Pemimpin Partai Hijau Inggris Dukung Mosi Zionisme adalah Rasisme

SulawesiPos.com – Pemimpin Partai Hijau Inggris, Zack Polanski, menyatakan akan mendukung mosi bertajuk “zionisme adalah rasisme” apabila definisi zionisme yang dimaksud merujuk pada tindakan pemerintah Israel di Gaza.

Hal ini dilaporkan Politico pada 24 Februari 2026 yang segera memantik gelombang polemik di Inggris dan panggung diplomasi internasional.

Pernyataan tersebut disampaikan menjelang pemilihan sela penting di Gorton dan Denton, Greater Manchester, ketika Partai Hijau berupaya menegaskan posisinya sebagai penantang utama Partai Buruh dari spektrum kiri, sekaligus menunjukkan bagaimana konflik Palestina-Israel terus memengaruhi konfigurasi politik domestik Inggris.

Mosi yang akan dibahas dalam konferensi musim semi partai bulan depan tidak hanya mengusung judul kontroversial tersebut, tetapi juga menegaskan dukungan terhadap “hak rakyat Palestina untuk melakukan perlawanan dan pembebasan dari pendudukan, dominasi, dan penaklukan Israel,” sehingga memperluas perdebatan dari ranah ideologis menuju diskursus hak asasi manusia dan hukum internasional.

Wakil Menteri Luar Negeri Israel, Sharren Haskel, mengecam itu sebagai salah satu pernyataan paling penuh kebencian dan rasis yang pernah ia baca.

Hal ini mencerminkan sensitivitas global atas istilah zionisme yang secara historis merujuk pada gerakan nasional Yahudi, namun dalam praktik politik kontemporer sering dikaitkan dengan kebijakan negara Israel.

Polanski yang merupakan pemimpin Yahudi dari partai eko-populis tersebut menegaskan bahwa sikapnya akan bergantung pada definisi zionisme yang dipakai dalam mosi, seraya menyatakan bahwa apabila zionisme dimaknai sebagai praktik pemerintah Israel yang ia nilai sebagai genosida di Gaza, maka ia memandangnya sebagai tindakan rasis dan siap memberikan dukungan setelah mendengar perdebatan internal partai.

Ia juga menekankan bahwa lebih dari 195.000 anggota Partai Hijau memiliki hak demokratis untuk mengajukan mosi dan bahwa perdebatan internal harus dihargai sebagai bagian dari proses politik terbuka, sembari mengingatkan bahwa perdebatan label tidak boleh mengaburkan substansi kemanusiaan yang lebih luas.

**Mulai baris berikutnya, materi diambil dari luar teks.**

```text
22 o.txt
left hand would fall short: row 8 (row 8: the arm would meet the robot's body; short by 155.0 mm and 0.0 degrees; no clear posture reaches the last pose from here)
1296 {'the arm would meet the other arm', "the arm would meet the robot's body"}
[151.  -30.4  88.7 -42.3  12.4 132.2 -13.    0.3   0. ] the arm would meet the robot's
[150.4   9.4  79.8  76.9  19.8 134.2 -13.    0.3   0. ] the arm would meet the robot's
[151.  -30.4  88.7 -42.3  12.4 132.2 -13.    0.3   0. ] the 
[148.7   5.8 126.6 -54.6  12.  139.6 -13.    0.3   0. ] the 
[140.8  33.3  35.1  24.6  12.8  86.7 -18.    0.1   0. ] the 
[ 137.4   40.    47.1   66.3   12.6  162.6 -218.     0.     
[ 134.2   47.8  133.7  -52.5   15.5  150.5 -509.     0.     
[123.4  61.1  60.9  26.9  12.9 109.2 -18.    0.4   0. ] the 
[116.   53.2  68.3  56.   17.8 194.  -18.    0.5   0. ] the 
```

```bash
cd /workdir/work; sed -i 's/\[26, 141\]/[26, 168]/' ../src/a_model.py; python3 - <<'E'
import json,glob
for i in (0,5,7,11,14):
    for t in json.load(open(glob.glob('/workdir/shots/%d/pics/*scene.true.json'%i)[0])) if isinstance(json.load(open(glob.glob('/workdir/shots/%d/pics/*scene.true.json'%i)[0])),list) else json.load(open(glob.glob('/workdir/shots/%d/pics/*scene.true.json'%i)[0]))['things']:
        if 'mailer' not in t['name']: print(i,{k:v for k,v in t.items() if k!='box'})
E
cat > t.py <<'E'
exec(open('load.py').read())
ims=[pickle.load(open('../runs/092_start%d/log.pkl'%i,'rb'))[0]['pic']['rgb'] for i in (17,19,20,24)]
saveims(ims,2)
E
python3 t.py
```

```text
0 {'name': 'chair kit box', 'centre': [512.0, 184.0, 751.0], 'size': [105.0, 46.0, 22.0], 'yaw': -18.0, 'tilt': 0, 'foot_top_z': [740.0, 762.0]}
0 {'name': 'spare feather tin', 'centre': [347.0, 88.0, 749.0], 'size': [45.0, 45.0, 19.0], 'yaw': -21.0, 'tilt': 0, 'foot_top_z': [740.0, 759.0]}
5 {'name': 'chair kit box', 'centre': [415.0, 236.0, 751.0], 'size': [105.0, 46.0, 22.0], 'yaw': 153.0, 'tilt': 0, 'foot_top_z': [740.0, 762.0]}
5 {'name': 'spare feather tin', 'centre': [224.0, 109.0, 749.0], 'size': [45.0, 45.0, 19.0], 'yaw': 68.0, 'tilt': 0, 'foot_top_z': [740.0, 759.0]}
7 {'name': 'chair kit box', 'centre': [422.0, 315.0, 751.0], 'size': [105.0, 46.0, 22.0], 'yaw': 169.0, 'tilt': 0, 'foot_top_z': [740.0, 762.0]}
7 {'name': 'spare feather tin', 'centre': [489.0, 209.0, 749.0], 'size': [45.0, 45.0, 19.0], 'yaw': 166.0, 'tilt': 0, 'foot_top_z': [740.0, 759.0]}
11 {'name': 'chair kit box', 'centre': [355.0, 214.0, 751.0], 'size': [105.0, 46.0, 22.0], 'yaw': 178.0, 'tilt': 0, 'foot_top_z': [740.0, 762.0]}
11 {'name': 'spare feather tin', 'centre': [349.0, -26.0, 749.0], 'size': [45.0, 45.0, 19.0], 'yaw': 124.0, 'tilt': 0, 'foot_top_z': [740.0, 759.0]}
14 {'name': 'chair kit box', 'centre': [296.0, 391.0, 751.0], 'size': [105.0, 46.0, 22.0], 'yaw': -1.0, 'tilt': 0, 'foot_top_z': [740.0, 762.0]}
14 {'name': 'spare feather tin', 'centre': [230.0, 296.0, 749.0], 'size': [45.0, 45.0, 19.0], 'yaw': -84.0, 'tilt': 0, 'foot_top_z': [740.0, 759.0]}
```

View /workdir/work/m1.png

Kontroversi ini berkembang di tengah trauma sosial di Manchester utara pasca serangan terhadap komunitas Yahudi di Sinagoga Heaton Park Hebrew Congregation pada Oktober lalu yang menewaskan dua orang saat perayaan Yom Kippur, memperlihatkan bagaimana isu geopolitik global dapat bersinggungan langsung dengan sensitivitas lokal.

Menanggapi dinamika tersebut, Dr. Arief Wicaksono, S.IP., M.A., akademisi sekaligus mantan Dekan FISIP Universitas Bosowa dan kini Direktur Kemahasiswaan Universitas Bosowa Makassar, menilai bahwa isu ini sangat sensitif karena menyentuh dimensi identitas, politik global, dan hukum internasional secara bersamaan.

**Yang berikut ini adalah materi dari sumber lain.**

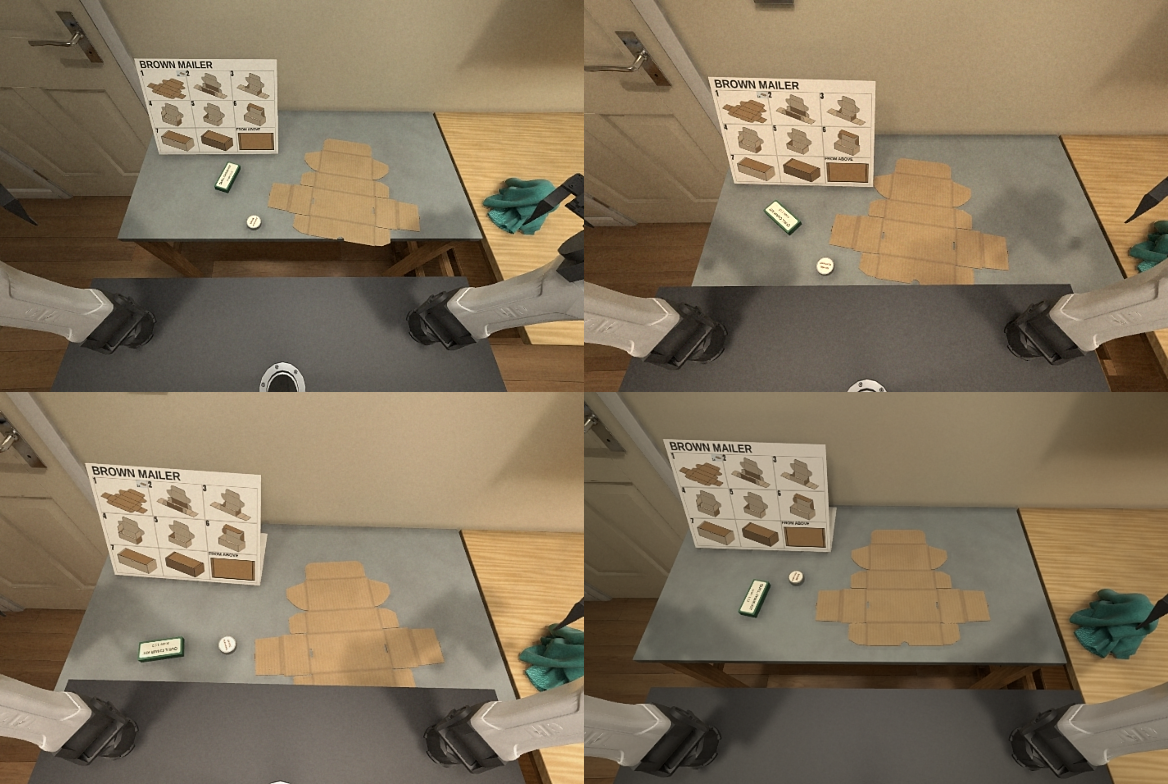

Dr. Arief Wicaksono, S.IP., M.A., mantan Dekan FISIP dan kini Direktur Kemahasiswaan Universitas Bosowa Makassar
Mantan Dekan FISIP dan kini Direktur Kemahasiswaan Universitas Bosowa Makassar, Dr. Arief Wicaksono, S.IP., M.A.

“Menurut saya, isu tersebut cukup sensitif ya, mengingat hal itu tentang dukungan kondisional Pemimpin Partai Hijau Inggris terhadap mosi yang menyamakan zionisme dengan rasisme, dengan fokus pada tindakan pemerintah Israel di Gaza,” ujar Arief.

Ia menambahkan bahwa dalam perspektif hubungan internasional, narasi tersebut secara akurat mencerminkan bagaimana konflik Timur Tengah memengaruhi dinamika politik domestik Inggris, termasuk dalam momentum pemilu lokal seperti di Gorton dan Denton, sehingga memperlihatkan keterkaitan erat antara geopolitik global dan kontestasi elektoral nasional.

Dr. Arief, yang juga pernah menjabat sebagai Dekan FISIP Universitas Bosowa, menjelaskan bahwa Zionisme sebagai gerakan nasional Yahudi memang kerap menjadi titik gesekan dalam diplomasi internasional, sehingga kecaman pejabat Israel seperti Sharren Haskel menunjukkan potensi memburuknya ketegangan bilateral ketika istilah tersebut diposisikan dalam bingkai rasisme.

“Penekanan pada hak Palestina untuk perlawanan mengaitkan mosi ini dengan prinsip hukum internasional, meskipun pada saat yang sama berpotensi memicu tuduhan anti-Semitisme jika tidak dijelaskan secara konseptual dan historis dengan hati-hati,” tegasnya.

Ia menilai bahwa kasus ini menggambarkan bagaimana isu geopolitik global merembes ke dalam politik nasional Barat dan menjadi ujian bagi demokrasi dalam mengelola kebebasan berekspresi, sensitivitas historis, dan perlindungan minoritas, terutama di tengah trauma sosial seperti serangan di sinagoga Manchester.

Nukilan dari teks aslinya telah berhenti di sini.